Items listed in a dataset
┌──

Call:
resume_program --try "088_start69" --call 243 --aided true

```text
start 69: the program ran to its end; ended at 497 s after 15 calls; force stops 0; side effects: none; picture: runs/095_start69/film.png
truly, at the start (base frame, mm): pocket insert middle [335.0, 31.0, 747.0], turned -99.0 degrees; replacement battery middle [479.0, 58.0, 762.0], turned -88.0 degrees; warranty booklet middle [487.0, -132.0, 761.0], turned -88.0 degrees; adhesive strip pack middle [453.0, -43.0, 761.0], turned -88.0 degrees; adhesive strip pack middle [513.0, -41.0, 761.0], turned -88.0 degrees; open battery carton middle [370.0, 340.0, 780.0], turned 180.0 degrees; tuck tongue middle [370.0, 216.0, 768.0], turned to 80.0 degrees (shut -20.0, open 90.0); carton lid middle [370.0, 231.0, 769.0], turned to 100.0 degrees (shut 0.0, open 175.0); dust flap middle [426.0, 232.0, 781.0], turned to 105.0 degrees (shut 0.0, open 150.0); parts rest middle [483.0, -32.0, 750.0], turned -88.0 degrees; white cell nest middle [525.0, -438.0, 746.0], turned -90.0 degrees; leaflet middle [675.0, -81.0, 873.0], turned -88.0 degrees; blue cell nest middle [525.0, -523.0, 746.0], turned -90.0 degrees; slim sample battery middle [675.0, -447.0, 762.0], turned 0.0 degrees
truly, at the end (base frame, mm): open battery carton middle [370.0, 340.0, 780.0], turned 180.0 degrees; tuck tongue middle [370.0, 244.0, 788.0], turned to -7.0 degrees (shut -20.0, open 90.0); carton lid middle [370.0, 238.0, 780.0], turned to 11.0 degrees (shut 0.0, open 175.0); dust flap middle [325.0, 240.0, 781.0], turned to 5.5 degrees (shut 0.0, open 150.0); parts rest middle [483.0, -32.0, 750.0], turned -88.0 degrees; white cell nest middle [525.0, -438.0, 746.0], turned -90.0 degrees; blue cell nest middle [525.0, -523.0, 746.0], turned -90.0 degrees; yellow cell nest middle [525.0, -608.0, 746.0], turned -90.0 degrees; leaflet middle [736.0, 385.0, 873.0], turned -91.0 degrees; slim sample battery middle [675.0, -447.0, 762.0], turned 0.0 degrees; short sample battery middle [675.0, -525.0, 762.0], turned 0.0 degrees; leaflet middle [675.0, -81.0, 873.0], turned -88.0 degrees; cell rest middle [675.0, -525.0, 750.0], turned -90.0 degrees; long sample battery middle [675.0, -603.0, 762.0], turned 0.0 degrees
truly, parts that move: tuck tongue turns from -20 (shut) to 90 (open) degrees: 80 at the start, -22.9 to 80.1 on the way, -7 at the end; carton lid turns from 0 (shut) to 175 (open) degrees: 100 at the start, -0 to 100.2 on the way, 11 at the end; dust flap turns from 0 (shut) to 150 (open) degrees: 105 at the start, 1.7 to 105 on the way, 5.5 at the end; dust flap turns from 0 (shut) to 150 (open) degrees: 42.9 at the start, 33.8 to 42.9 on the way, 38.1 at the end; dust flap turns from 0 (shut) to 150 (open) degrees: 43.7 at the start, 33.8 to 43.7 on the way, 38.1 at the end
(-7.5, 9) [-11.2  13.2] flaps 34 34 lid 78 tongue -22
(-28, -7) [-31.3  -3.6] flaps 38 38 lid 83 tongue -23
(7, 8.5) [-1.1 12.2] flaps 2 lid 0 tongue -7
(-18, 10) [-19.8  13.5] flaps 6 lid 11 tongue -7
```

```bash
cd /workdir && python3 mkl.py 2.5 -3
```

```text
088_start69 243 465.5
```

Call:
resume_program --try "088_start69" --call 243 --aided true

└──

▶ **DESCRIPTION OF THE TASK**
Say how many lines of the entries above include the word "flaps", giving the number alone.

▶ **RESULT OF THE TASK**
4